FCC begins handing out $200 million in telehealth funding
Will COVID-19 be the impetus for widespread telehealth adoption?
As the ongoing COVID-19 pandemic strains health care infrastructure the world over, some physicians and institutions are moving to telehealth models in an effort to help curb the spread of the novel coronavirus. Telehealth has been a long-gestating topic in the telecom industry given its reliance on broadband networks and is the subject of $200 million in federal funding through the recently-passed CARES Act. But, after COVID-19 passes, will telehealth (and the financial support required to maintain it) persist?
The U.S. Federal Communications Commission is tasked with handing out the $200 million to applications and began that process this week, providing $3.23 million to six health care institutions, including facilities in hard hit areas like New York, Ohio and Louisiana.
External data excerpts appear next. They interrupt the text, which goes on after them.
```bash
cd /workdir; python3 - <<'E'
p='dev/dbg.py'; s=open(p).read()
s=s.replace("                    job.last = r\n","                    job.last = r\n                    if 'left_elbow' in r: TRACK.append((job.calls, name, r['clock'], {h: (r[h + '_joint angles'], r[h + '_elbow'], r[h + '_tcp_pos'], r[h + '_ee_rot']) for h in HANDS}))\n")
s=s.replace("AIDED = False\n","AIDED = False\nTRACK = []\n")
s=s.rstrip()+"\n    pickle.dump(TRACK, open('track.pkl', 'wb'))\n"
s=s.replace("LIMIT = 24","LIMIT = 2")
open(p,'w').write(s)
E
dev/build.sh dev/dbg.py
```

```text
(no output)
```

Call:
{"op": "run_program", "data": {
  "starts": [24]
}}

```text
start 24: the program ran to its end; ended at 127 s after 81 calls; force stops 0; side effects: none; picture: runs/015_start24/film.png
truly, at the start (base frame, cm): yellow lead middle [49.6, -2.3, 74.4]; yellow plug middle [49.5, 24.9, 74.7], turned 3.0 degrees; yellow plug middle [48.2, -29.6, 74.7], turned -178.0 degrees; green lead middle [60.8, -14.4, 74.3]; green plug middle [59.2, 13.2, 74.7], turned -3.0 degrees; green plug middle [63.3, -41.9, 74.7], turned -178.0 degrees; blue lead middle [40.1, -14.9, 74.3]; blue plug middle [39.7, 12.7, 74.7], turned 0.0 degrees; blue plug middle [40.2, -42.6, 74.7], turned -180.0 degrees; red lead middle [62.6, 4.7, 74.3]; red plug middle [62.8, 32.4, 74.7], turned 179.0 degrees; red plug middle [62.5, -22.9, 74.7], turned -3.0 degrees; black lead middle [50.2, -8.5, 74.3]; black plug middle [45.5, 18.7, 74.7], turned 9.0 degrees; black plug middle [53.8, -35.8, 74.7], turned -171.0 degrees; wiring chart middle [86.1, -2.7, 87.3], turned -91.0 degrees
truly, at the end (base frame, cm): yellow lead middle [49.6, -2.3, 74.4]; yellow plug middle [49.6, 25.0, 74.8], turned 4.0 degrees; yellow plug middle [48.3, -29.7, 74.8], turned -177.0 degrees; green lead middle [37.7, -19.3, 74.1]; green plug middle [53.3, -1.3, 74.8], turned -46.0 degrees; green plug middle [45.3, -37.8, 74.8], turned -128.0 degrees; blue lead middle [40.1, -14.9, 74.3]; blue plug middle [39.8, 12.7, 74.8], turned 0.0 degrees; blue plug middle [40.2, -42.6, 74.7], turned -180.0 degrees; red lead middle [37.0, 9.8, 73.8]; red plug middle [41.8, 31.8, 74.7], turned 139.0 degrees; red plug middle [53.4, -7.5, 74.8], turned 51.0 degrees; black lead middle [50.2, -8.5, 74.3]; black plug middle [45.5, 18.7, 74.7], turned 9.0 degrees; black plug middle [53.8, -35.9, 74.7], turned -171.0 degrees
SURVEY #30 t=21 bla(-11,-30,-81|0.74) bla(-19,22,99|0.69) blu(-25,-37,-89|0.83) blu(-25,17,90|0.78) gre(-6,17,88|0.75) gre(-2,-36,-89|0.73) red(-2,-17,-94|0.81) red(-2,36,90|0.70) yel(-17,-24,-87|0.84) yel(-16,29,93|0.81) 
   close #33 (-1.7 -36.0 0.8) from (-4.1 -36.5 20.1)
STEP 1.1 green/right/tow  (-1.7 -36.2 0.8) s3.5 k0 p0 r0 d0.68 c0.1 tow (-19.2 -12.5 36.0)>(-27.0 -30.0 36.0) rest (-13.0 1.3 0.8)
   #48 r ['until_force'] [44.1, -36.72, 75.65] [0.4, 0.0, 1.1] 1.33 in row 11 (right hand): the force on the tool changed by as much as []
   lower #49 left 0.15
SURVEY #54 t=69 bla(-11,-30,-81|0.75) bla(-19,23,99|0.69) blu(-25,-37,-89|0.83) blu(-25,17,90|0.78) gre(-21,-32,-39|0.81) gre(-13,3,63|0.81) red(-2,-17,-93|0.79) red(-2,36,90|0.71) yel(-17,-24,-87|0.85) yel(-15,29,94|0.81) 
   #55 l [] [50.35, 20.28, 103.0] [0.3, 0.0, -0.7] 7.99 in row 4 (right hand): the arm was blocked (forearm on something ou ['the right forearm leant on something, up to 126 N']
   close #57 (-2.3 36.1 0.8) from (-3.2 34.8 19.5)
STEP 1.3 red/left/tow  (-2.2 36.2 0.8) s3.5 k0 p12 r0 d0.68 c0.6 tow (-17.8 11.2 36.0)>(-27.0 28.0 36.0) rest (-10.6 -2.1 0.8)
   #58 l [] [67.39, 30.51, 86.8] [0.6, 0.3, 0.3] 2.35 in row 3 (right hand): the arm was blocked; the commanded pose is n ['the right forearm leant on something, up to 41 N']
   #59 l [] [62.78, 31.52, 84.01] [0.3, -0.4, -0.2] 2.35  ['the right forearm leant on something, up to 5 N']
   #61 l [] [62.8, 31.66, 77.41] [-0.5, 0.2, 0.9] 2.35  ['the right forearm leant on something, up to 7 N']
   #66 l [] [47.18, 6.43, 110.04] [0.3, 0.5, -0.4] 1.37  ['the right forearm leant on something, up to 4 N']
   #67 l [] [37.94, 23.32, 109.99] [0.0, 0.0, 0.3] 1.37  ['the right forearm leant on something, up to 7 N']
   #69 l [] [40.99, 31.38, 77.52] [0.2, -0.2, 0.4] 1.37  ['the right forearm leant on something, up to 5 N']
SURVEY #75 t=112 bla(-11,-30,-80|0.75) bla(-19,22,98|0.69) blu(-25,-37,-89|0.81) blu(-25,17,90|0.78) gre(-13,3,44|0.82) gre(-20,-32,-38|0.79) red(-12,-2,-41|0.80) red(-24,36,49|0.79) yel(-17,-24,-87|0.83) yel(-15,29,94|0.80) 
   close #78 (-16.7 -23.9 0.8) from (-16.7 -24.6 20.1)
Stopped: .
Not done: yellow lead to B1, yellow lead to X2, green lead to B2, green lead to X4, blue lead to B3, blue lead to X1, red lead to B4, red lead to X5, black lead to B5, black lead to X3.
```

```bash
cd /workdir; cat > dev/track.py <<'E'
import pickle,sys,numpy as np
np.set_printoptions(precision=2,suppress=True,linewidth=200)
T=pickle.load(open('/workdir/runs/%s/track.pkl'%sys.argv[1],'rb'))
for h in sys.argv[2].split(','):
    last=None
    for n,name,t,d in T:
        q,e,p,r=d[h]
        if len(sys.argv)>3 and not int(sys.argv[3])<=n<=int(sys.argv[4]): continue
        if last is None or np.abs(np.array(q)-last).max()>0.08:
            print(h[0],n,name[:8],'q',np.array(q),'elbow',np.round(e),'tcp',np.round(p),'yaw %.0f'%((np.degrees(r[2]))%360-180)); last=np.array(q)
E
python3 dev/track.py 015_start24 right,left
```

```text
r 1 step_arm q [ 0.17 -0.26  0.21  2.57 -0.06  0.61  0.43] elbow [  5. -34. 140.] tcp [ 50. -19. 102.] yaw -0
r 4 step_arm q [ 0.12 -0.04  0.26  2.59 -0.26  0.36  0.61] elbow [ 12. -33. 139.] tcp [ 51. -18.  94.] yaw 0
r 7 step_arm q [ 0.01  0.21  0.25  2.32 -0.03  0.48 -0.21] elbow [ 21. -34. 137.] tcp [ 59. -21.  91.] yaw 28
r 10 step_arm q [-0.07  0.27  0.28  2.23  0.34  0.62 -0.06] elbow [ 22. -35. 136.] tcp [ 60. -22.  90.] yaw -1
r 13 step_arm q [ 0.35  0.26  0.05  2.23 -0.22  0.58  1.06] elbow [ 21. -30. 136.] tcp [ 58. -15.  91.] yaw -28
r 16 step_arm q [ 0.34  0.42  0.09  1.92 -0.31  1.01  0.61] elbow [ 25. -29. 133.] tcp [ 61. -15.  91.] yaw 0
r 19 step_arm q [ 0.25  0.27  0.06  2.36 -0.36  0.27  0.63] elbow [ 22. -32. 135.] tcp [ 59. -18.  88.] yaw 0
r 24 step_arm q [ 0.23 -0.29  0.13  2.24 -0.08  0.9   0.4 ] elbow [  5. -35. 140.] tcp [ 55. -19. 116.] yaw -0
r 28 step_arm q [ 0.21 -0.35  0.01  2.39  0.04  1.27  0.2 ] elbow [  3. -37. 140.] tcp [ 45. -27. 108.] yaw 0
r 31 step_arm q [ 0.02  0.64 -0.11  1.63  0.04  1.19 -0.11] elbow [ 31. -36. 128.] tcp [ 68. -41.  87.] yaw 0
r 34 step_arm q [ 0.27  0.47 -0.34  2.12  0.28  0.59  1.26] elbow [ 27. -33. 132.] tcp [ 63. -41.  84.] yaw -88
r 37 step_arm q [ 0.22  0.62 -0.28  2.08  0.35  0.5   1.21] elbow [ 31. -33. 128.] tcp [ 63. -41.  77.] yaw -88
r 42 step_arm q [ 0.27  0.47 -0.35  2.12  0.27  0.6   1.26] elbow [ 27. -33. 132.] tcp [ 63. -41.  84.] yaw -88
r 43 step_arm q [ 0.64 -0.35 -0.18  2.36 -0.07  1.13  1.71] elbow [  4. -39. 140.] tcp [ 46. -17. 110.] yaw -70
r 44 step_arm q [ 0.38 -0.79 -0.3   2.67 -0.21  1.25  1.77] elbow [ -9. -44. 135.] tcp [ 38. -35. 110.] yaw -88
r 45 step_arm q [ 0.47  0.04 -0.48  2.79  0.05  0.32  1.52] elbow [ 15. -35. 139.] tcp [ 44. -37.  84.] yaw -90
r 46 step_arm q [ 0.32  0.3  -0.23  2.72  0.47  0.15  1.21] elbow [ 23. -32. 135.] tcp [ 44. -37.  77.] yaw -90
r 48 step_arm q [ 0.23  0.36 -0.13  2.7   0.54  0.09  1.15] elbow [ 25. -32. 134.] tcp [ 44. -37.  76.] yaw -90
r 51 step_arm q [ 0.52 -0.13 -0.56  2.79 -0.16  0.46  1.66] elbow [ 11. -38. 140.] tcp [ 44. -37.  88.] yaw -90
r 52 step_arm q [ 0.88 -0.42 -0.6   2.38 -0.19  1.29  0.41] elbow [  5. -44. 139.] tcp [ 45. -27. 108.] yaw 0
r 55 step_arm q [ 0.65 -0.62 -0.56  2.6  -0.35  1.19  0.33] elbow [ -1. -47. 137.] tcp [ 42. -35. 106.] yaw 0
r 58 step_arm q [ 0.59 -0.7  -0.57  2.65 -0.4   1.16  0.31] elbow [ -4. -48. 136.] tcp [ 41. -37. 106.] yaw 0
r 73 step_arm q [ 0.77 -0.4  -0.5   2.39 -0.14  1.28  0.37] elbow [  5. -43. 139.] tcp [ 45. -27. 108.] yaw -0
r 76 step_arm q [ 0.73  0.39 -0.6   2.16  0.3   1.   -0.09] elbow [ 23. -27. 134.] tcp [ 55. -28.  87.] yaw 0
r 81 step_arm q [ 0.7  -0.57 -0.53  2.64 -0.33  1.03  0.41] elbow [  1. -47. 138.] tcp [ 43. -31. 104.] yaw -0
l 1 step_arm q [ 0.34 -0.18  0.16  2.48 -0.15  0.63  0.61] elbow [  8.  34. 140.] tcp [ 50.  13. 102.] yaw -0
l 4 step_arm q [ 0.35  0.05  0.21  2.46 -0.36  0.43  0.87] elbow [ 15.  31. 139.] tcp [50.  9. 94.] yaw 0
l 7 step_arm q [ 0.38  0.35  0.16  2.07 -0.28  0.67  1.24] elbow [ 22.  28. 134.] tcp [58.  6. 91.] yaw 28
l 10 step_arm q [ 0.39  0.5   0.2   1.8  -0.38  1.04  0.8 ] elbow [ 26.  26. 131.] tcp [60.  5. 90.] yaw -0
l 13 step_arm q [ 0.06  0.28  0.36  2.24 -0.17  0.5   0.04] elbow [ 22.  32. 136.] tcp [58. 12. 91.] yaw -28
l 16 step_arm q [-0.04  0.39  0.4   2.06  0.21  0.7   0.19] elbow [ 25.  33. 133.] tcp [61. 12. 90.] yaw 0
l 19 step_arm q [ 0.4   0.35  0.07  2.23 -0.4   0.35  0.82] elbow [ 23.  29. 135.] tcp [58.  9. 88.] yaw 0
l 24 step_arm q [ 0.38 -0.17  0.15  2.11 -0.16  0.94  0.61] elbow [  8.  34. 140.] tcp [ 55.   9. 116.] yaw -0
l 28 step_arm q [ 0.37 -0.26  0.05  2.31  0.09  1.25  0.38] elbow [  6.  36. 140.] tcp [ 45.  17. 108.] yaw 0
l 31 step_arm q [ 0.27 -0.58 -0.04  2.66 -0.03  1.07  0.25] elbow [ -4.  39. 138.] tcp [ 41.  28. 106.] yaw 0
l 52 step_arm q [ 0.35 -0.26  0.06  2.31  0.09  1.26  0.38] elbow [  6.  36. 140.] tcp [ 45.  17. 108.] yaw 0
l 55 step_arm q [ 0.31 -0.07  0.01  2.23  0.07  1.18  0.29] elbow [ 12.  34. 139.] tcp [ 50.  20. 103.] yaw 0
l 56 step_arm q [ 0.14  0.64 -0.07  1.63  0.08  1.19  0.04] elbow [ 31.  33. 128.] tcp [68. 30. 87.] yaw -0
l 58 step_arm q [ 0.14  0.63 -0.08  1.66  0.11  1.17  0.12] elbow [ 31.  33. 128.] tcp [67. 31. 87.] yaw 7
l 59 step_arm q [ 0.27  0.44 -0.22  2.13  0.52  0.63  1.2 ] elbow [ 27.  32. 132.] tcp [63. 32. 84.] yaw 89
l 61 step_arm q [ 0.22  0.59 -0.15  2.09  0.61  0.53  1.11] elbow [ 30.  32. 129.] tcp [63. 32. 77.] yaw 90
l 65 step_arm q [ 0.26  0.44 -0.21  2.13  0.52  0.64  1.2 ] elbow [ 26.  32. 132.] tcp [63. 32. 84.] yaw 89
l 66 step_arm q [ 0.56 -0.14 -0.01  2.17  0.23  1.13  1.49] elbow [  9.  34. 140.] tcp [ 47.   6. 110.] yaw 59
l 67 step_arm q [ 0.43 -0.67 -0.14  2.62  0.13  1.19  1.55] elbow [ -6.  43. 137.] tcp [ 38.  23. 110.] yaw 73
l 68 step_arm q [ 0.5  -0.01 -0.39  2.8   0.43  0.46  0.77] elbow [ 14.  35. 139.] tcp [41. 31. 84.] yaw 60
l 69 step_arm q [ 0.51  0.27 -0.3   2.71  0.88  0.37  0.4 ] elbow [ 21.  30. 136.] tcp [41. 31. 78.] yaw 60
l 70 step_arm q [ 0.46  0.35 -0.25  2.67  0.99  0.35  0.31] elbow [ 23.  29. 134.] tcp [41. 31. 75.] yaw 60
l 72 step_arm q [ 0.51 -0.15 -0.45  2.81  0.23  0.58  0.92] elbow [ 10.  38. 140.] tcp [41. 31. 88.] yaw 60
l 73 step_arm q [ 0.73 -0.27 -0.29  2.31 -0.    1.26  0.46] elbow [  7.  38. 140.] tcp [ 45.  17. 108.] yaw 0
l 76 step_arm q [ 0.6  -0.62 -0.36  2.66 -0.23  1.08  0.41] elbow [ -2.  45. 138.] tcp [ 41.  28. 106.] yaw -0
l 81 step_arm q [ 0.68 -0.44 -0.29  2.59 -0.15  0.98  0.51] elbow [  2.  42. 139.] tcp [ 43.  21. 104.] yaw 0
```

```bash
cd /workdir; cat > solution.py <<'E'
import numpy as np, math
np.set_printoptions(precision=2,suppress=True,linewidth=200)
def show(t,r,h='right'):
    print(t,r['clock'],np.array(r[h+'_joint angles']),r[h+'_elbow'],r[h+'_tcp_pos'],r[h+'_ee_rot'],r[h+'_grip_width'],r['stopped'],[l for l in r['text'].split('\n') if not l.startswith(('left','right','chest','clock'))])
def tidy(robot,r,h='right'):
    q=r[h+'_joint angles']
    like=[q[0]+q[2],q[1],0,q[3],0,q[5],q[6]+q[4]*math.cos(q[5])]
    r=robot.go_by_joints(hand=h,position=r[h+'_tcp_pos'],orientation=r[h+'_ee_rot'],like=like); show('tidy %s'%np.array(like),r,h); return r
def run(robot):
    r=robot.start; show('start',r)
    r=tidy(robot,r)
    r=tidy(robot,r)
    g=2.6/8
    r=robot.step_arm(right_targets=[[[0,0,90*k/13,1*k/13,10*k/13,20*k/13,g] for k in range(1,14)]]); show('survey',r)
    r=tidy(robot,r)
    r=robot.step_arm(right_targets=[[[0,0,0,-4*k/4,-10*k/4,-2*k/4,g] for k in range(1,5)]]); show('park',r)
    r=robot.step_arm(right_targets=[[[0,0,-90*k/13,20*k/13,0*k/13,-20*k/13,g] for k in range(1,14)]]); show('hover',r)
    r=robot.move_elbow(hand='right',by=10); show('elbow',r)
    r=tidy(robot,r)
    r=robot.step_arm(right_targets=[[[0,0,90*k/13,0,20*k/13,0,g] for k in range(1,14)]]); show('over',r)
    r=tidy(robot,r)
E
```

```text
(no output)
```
“Telehealth has emerged as a critical service for health care providers and patients alike during the coronvirus pandemic,” FCC Chairman Ajit Pai said in a statement. “It promotes social distancing, protects the safety of health care professionals and patients, and frees up space in health care facilities for those who now need it most…Going forward, we will continue processing funding requests as quickly as we can in order to promote worthy telehealth projects across the country during this national emergency.”
Grady Memorial Hospital Atlanta got more than $727,000 for remote patient interactions. In Peekskill, New York, Hudson River HealthCare Inc. received more than $750,000 to use telehealth to better serve “low-income, uninsured, and/or underinsured patients.” Sina Health System in New York City is spending $312,000 in federal dollars to buy necessary devices for “geriatric and palliative patients who are at high risk for COVID-19.”
Click here for a more detailed description of the six projects funded by the FCC this week.
But will COVID-19 prompt durable use of telehealth solutions? Outside of a viral pandemic situation, telehealth can be used to help hospitals better manage staff resources, extend health care and specialization into rural or otherwise underserved communities, and even drive cost efficiencies associated with the use of medical supplies and real estate.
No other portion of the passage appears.